Un día lograste el “castillo de arena” más grande y hermoso que jamás imaginaste lograr. Le pusiste todo el empeño que nunca pensaste ponerle a un proyecto nuevo.
Lo decoraste, como si fuera digno del premio más importante. Le dedicaste horas, días, tal vez meses… porque ciegamente decidiste invertir ese capital no reembolsable, al que cotidianamente llamamos “tiempo”, en ese momento de tu vida donde te sentiste feliz.
En definitiva lo hiciste a gusto y semejanza del amor más puro que atesora tu alma. Y no, nadie lo derribó torpemente con su pelota playera; sus grandes y frágiles muros no cedieron frente al soplido de la naturaleza. Tampoco se cayeron producto de la caricia inconsciente del mar. Simplemente, se cayó por tu culpa.

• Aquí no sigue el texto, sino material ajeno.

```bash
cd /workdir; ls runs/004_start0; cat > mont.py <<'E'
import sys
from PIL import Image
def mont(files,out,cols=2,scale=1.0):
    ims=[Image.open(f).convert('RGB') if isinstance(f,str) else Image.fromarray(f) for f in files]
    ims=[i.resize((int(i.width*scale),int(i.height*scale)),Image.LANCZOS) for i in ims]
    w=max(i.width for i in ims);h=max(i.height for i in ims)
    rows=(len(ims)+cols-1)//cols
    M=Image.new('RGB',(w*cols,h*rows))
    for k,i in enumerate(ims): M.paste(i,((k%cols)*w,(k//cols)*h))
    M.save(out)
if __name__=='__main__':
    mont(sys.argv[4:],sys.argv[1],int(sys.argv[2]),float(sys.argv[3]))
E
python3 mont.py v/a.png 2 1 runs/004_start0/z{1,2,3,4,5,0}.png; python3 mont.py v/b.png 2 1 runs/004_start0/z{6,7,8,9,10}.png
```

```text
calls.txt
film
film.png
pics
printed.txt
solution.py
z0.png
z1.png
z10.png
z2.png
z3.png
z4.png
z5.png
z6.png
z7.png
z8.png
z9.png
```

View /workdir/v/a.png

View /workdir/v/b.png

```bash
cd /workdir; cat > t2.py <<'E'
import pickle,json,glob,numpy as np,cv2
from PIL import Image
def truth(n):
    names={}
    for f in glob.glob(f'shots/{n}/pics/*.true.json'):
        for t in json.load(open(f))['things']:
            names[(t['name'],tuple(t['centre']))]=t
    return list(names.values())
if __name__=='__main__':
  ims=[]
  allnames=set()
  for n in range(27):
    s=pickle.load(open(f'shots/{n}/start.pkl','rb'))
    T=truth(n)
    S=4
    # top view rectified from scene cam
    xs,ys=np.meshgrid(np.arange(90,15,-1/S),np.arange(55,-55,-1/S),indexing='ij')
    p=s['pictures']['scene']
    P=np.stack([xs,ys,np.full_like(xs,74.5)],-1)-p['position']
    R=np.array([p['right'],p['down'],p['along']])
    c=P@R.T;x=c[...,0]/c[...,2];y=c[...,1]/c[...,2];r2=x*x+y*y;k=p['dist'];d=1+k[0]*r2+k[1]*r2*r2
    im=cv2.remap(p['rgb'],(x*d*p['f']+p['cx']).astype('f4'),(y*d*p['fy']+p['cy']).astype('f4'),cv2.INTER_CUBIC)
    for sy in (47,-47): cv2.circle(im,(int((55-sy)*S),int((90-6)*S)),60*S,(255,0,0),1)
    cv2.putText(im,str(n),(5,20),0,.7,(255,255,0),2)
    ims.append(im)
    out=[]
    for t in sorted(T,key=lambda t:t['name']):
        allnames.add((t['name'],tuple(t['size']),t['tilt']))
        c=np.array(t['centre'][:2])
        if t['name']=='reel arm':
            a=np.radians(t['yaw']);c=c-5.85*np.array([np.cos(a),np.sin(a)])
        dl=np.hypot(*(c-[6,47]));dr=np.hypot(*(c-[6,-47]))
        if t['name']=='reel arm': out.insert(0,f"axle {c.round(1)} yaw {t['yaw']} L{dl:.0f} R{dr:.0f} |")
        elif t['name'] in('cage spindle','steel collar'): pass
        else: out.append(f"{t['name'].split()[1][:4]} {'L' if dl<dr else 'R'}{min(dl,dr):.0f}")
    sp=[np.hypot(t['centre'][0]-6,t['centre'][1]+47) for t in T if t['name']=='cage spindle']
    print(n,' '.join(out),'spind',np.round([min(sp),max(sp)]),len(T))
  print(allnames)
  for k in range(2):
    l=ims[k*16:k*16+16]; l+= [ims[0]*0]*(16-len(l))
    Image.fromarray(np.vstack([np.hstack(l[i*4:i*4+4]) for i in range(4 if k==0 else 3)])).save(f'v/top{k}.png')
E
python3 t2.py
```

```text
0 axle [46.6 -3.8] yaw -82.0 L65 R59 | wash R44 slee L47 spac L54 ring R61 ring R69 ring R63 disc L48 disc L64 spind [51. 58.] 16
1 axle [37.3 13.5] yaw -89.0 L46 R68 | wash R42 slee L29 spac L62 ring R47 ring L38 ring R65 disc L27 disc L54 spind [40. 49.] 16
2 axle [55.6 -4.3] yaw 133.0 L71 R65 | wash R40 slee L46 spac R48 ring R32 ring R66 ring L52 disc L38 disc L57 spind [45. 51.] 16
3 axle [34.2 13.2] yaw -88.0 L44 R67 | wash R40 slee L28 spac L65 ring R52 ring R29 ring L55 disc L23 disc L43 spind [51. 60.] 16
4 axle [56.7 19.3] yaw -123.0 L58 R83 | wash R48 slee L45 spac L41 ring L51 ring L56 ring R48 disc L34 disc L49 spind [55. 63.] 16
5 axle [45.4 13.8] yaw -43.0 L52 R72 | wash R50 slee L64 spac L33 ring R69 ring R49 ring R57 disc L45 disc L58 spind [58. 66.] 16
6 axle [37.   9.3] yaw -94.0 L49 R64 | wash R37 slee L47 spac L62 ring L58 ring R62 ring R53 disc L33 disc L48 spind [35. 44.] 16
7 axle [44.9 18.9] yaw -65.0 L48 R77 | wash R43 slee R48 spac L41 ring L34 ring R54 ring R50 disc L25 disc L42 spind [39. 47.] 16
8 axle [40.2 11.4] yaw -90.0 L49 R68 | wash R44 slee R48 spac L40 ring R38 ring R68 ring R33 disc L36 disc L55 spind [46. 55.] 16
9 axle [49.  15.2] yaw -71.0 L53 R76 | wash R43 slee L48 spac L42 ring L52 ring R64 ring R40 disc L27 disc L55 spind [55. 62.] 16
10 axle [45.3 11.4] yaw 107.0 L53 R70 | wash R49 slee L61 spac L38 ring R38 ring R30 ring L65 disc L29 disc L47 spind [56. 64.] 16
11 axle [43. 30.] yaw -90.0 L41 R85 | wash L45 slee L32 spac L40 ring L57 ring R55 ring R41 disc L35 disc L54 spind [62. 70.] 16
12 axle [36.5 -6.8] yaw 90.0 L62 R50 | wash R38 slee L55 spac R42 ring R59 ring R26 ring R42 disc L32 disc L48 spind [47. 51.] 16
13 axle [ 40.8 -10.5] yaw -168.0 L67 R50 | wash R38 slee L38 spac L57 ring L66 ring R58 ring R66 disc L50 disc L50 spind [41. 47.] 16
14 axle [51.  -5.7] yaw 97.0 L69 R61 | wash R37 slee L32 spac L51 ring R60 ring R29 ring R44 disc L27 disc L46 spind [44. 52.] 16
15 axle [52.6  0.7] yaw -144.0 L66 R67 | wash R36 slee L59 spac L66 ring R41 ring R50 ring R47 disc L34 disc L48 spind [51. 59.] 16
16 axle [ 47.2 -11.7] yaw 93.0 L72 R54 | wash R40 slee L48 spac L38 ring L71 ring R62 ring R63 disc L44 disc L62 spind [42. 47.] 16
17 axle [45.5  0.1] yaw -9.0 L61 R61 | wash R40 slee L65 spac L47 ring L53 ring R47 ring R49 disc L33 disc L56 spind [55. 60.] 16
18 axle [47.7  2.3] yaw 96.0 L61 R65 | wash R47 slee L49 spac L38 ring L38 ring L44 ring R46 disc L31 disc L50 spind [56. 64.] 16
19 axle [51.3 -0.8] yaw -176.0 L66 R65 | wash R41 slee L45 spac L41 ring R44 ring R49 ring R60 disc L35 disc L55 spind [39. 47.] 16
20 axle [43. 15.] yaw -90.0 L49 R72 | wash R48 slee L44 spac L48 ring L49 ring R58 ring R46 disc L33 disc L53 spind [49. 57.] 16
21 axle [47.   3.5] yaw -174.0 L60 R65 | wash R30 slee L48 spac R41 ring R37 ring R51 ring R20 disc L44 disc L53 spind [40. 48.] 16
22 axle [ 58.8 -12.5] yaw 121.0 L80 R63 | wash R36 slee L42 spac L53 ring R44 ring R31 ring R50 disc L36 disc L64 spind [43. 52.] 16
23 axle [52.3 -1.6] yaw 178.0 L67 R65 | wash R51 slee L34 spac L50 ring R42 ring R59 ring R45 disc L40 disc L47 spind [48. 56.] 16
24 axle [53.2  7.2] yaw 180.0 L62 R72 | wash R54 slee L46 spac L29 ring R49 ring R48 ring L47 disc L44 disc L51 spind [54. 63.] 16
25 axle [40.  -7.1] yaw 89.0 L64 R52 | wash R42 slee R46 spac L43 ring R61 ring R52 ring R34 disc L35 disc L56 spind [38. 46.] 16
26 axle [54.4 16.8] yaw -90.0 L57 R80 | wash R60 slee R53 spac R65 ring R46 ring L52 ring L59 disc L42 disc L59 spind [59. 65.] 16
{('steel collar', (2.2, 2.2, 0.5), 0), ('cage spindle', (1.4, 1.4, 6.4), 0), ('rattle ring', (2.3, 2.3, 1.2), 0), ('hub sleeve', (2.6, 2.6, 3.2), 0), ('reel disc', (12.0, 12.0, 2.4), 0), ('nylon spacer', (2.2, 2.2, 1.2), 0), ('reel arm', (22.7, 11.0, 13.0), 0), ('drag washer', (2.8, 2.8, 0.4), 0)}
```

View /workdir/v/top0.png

Fuiste vos quien decidió ponerle fin a su fragilidad. Fuiste vos, quien prefirió distraerse en un nuevo proyecto o quien de alguna manera, perdió por un instante la atención en su castillo.
Y se cayó. La arena se desvaneció entre tus dedos. Y no fue hasta entonces, cuando arremetiste un rosario de descalificaciones hacia tu persona y te condenaste al peor de los presentes. Porque entendiste que la culpa no era de nadie más que sólo tuya.
No fue el destino. Tampoco un tercero. Fue tu culpa. Porque permitiste que la caída de esas paredes te lastimaran como nadie nunca te lastimó.
Y fue tu decisión dejar que aquel derrumbe clasificará ese capítulo nuevo en tu vida, como un fracaso imperdonable.
Algunos dirán que no fue para tanto, que solo era arena y que precisamente eso sobra en una playa; que ya podrás construir uno mejor, o que te mudarás de costa y conseguirás armar un castillo el triple de resistente.
Pero no. No te alcanza. No queres otra arena; tampoco otro castillo. Vos lo querías a él. Y nada de lo que hagas, te permitirá volver al momento donde sentiste el disfrute de saber de su existencia en tu vida.
¿Vas a castigarte?, si. Durante mucho tiempo vas a hacerlo. Porque nadie mejor que vos sabe todo aquello que estaba en juego a la hora de elevar los muros de ese castillo. Todo el sacrificio que invertiste, todos tus anhelos y los proyectos que diagramaste se derrumbaron junto a ese divertimento veraniego.
Precisamente por eso, sos quien hoy debe decidir entre quedarse posando debajo de todo el montículo de arena que se dejó caer sobre tus pies, o de alguna manera, decidir sí a partir de ese derrumbe te dedicaras a construir nuevos mundos.
Hoy no importa cuanta más arena haya, ni cuántos castillos iguales o mejores puedas hacer. Hoy solo importa que del fracaso sepas entender que las oportunidades van y vienen como una marea repleta de historias de castillos de arena. Y que en vos está la decisión de hacer de esa caída un punto de partida para poder verte como de verdad te mereces: como el único constructor de fortalezas a pesar de las lágrimas.
Partir de aquellos lugares donde nos sentimos tan cómodos es difícil. Pero no imposible. A veces cuesta asumir la decisión de saltar a un nuevo libro, a una nueva trama, incluso a compartir un cambio de elenco en nuestra historia.
Pero todo pasa por algo. Quizás con todos los asuntos por resolver durante nuestro día a día, no notemos que la inestabilidad es un periférico más, que se suma a un escritorio repleto de tareas pendientes. Y que se toma el tiempo para ir empujandonos hacía ese instante de la vida que reconocemos a partir de una caída.
No es fácil, por eso siempre logramos llenar el vacío que nos provoca la pregunta “¿Qué hago haciendo esto?”, con miles y miles de excusas. Que por supuesto, no nos llevan a cambio alguno.
Aunque parezca loco de creer, tenemos bastante que ver con esas cadenas que nos impiden avanzar, y mientras perdemos el tiempo culpando a terceros de su existencia. No hay proyecto de obra para nuevos castillos.
No sos perfecto. Simplemente sos humano, y nada de lo que hagas será lo suficientemente grave, como para castigarte durante tanto tiempo.
Asique agarra la pala, el balde, el gorrito para el sol: ¡y ponete a construir tu nueva aventura!
Espero que tenga mucho que ver con tu sonrisa.